ПО ПРОШЕСТВИИ ТРИДЦАТИ, может, двадцати, но никак не меньше десяти лет, изможденный и неподвижный, лежа с открытыми глазами в полной темноте после захода всех трех солнц Ракхата, не ощущая более кровопотери и новых позывов рвоты, заново потрясенный вернувшейся способностью мыслить, Эмилио Сандос вдруг ощутил, что тот жаркий день в Судане, возможно, был всего лишь преамбулой к шутке, растянувшейся на всю его жизнь.

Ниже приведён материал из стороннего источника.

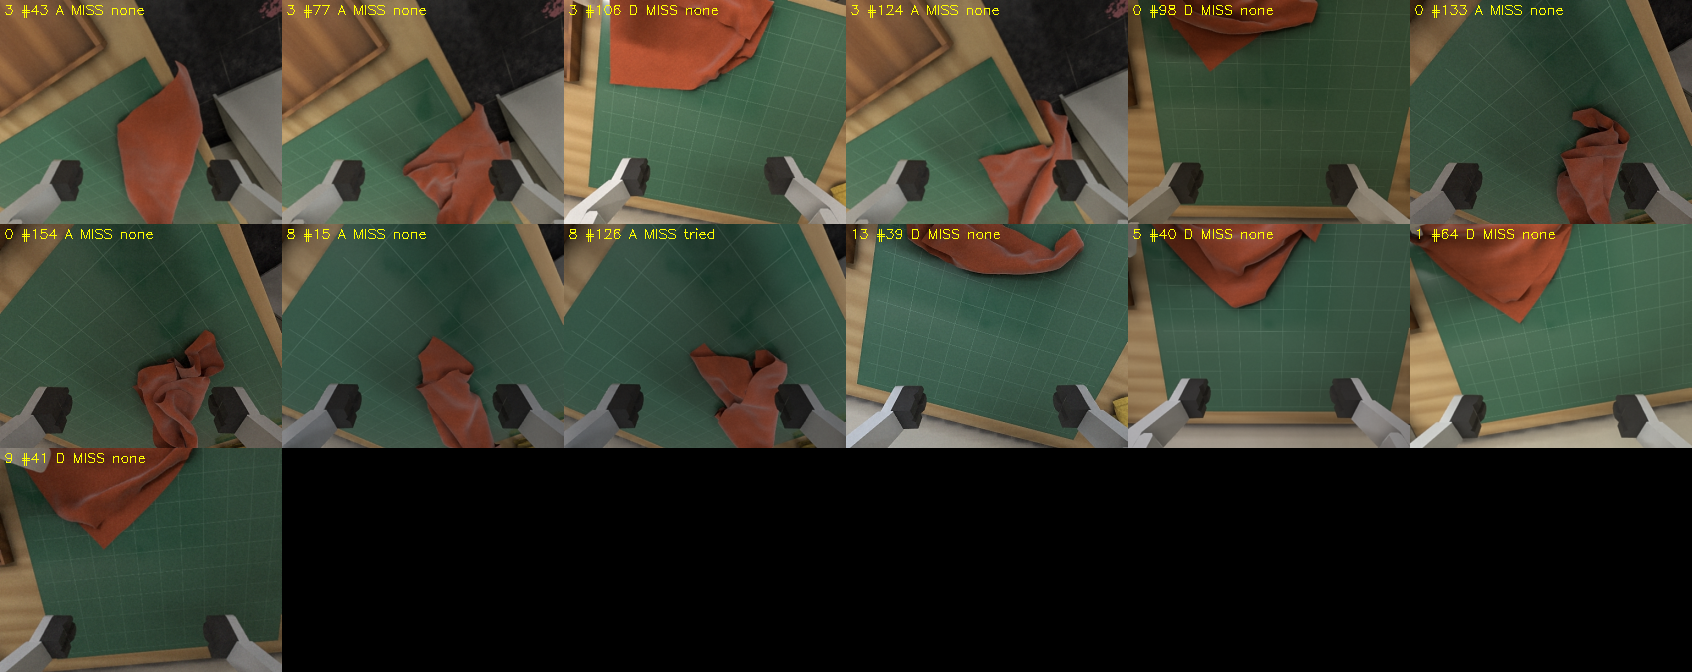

Учитывая все обстоятельства, эту мысль следовало назвать странной. Он понимал это даже тогда. Однако, обдумывая ее, он с немыслимой ясностью ощутил, что, совершая свое путешествие в качестве иезуита, он не только стал первым землянином, ступившим на поверхность Ракхата, не только изучил некоторые области крупнейшего континента этой планеты, не только выучил два местных языка и полюбил нескольких ее жителей. Он также обнаружил внешний предел своей веры и, совершая свой путь, обнаружил границу отчаяния. В этот миг он подлинно научился страху Господню.